Full self-attention fusion of foreground tokens is a pragmatic choice. The value of video assets lies in low-level details and temporal dynamics, not semantic summaries; thus, allowing tokens to interact directly in the DiT block is more faithful to the task essence.
Mask inflation highlights the difference between generative compositing and traditional pasting. Rather than fearing inaccurate masks, GenCompositor expands the editable area to let the model generate shadows, glows, and local environmental reactions.

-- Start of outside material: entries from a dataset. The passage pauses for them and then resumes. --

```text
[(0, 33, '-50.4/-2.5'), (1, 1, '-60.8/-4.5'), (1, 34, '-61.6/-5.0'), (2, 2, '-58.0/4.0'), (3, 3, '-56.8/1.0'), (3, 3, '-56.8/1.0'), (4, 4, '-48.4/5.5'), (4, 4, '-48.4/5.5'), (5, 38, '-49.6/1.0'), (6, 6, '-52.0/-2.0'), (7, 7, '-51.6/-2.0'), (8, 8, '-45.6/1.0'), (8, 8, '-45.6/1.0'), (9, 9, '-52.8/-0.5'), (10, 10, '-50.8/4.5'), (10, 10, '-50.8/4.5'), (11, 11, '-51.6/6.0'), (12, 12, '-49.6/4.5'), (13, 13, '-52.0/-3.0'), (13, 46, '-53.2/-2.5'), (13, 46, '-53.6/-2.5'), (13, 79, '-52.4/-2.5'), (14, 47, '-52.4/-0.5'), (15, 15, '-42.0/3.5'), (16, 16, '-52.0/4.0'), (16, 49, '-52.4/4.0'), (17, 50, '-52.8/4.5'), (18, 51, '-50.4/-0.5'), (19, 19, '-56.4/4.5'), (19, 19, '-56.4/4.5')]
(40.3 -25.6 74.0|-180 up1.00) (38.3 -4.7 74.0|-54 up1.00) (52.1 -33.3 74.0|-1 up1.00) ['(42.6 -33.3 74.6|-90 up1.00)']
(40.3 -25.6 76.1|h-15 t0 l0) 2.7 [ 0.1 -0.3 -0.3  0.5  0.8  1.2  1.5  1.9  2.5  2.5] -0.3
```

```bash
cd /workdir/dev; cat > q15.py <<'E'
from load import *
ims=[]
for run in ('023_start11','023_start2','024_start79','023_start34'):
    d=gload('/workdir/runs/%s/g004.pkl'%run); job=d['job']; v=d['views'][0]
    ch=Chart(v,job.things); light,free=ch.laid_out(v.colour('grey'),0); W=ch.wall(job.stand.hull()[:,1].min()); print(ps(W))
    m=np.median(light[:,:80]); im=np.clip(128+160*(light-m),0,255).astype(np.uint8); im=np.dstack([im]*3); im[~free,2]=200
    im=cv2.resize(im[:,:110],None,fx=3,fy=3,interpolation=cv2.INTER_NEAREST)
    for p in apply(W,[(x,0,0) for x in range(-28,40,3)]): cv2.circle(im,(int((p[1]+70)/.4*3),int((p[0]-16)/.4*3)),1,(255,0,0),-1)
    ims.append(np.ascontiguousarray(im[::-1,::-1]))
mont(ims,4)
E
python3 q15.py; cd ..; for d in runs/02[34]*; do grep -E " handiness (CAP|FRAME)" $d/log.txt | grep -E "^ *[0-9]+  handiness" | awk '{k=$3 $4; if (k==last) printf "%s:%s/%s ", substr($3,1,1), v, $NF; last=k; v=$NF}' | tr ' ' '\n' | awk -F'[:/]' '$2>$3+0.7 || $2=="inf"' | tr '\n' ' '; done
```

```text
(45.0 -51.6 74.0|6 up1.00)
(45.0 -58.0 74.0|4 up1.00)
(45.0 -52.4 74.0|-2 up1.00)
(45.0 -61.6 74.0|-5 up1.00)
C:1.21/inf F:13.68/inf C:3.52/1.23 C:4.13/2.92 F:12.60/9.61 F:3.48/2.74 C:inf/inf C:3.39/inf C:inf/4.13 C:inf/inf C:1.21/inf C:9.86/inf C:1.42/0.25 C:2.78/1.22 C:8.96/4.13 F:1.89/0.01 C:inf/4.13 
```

Limitations & Future Work¶

High inference cost: Generating 49 frames at \(480\times720\) requires ~65 seconds and 34GB VRAM on a 6B Transformer, which is still heavy for average creator workflows.
Lighting adaptation mostly relies on luminance augmentation. While it succeeds in diverse lighting, complex extreme lighting still lacks robustness; future work could replace simple brightness perturbations with richer physical lighting priors.
Occlusion and 3D relationships remain challenging. While GenCompositor can generate some occlusion, complex depth ordering, object intersections, and perspective changes might require depth-aware or 3D priors.
Multi-object compositing: The paper focuses on single elements; although the appendix shows multi-object cases, the interactions (collisions, mutual occlusions) have not been systematically quantified.

vs. Video Harmonization: Methods like Harmonizer or VTT adjust color for pre-pasted foregrounds. GenCompositor doesn't require precise pasting, instead generating the composite directly from the asset and trajectory, handling boundaries and local environment changes.
vs. Trajectory-controlled Generation: Models like Tora or Revideo follow trajectories but rely on text or single frames, struggling to inherit the full identity and dynamics of an external video. GenCompositor's use of a dynamic video condition makes it better suited for asset-level compositing.
vs. Cross-attention injection: IP-Adapter-style cross-attention is better for abstract semantic or image reference. This work proves that for low-level, dense, temporal foreground conditions, token-wise self-attention is more reliable.
Feature expansion: Replacing the foreground condition with a blank video allows GenCompositor to naturally degrade into video inpainting or object removal, suggesting generative compositing could serve as a general video editing foundation.

Rating¶

Novelty: ⭐⭐⭐⭐⭐ (First systematic definition of generative video compositing with specialized layout-aligned/unaligned architecture.)
Experimental Thoroughness: ⭐⭐⭐⭐☆ (Strong results and user studies, though lacks a dedicated task-specific benchmark.)
Writing Quality: ⭐⭐⭐⭐☆ (Clear method and diagrams; some implementation details rely on the appendix.)
Value: ⭐⭐⭐⭐⭐ (Highly relevant to real video production; designs like ERoPE and token fusion are highly reusable for controllable video editing.)